What factors influence the success of antibody-based immunotherapy in resistant cancer types?

Several critical factors influence the success of antibody-based immunotherapies in traditionally resistant cancer types:

• Immune cell recruitment strategies:

  • Target alternative immune cells beyond T cells, such as natural killer (NK) cells

  • Recent research demonstrates significant tumor shrinkage in lung cancer models resistant to T-cell-based therapies by engaging NK cells

  • Consider antibody designs that activate multiple immune cell populations simultaneously

• Genetic determinants of resistance:

  • Identify genetic signatures of resistance (e.g., KRAS and LKB1 mutations in non-small cell lung cancer)

  • Select appropriate target antigens expressed in resistant tumors

  • Develop antibodies targeting resistance-specific surface markers

• Antibody engineering considerations:

  • Format selection (IgG, bispecific, antibody-drug conjugates)

  • Fc engineering to enhance immune effector functions

  • Epitope targeting to avoid resistance mechanisms

  • Affinity optimization for tumor penetration versus on-target/off-tumor effects

• Combination therapy approaches:

  • Pair antibodies with immune checkpoint inhibitors

  • Combine with targeted therapies addressing resistance mechanisms

  • Consider sequential versus concurrent administration

  • Evaluate synergy with conventional therapies (chemotherapy, radiation)

• Biomarker-guided patient selection:

  • Develop predictive biomarkers for response

  • Consider tumor microenvironment characteristics

  • Assess baseline immune infiltration patterns

  • Monitor dynamic changes during treatment

Recent work has shown success with novel strategies, such as targeting proteins like MICA and MICB to activate NK cells against tumors that are resistant to conventional immune checkpoint inhibitors .

How can researchers validate antibody epitope specificity when targeting closely related protein isoforms?

Validating antibody epitope specificity for closely related protein isoforms requires a multi-faceted approach:

• Computational epitope prediction and testing:

  • Apply biophysics-informed models to identify distinct binding modes for similar ligands

  • Generate and test antibody variants predicted to differentiate between closely related epitopes

  • Utilize machine learning approaches to predict cross-reactivity based on sequence similarity

• Advanced experimental validation techniques:

  • Epitope binning using bio-layer interferometry or surface plasmon resonance

  • Hydrogen/deuterium exchange mass spectrometry to map epitope boundaries

  • X-ray crystallography or cryo-EM for structural confirmation of binding interfaces

  • Alanine scanning mutagenesis to identify critical binding residues

• Cross-reactivity assessment:

  • Test against panels of recombinant isoforms at varying concentrations

  • Evaluate binding to target proteins from multiple species to assess conservation

  • Perform competitive binding assays with known ligands or antibodies

  • Assess binding to knockout/knockdown cell lines for each isoform

• Functional validation approaches:

  • Compare functional effects on distinct isoforms (e.g., ITPKB vs. ITPKC)
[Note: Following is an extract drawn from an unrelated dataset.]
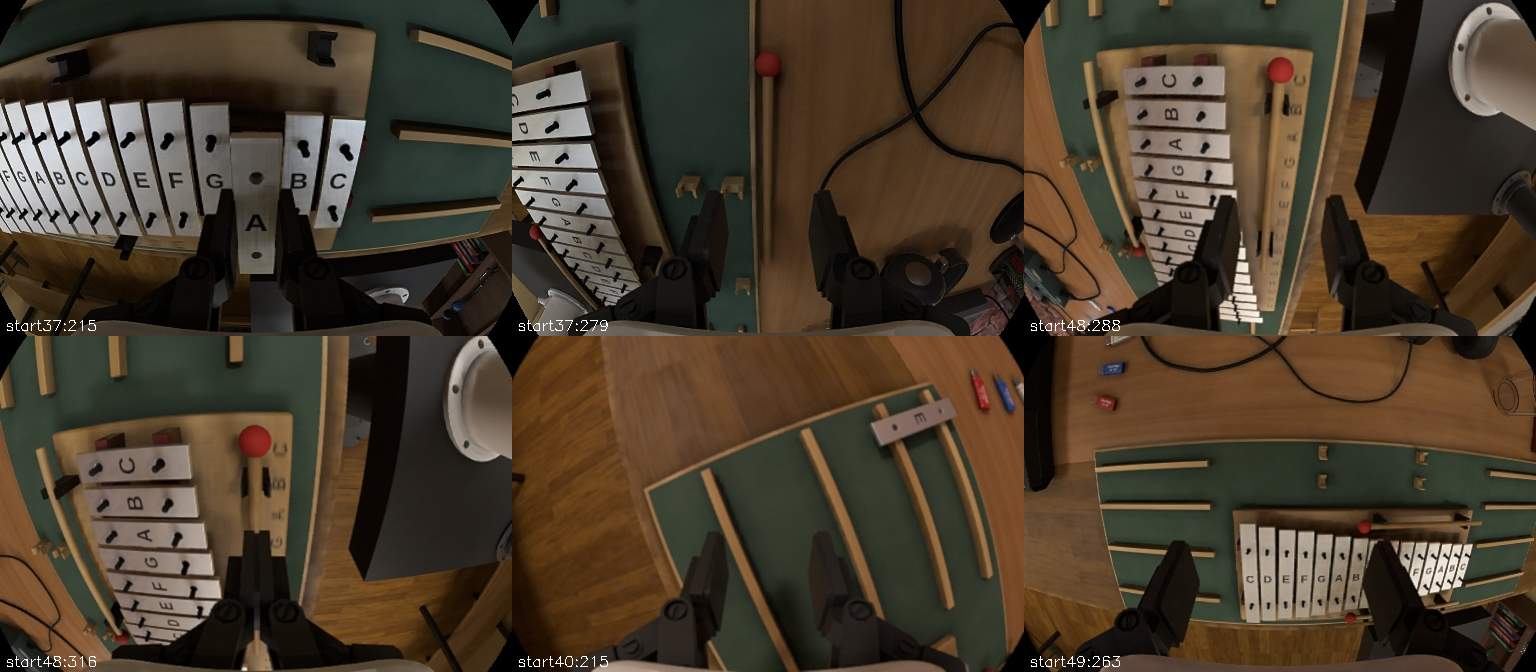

  • Evaluate signaling pathway activation specific to each isoform

  • Assess inhibition of catalytic activities for enzymatic targets

  • Confirm specificity in cellular contexts with defined isoform expression patterns

• Documentation and reporting:

  • Clearly document epitope regions when known

  • Specify exact binding conditions that differentiate isoforms

  • Report both positive and negative binding results across related proteins

  • Consider developing specialized reference materials for validation

This comprehensive approach ensures reliable differentiation between closely related isoforms, critical for both basic research and therapeutic applications.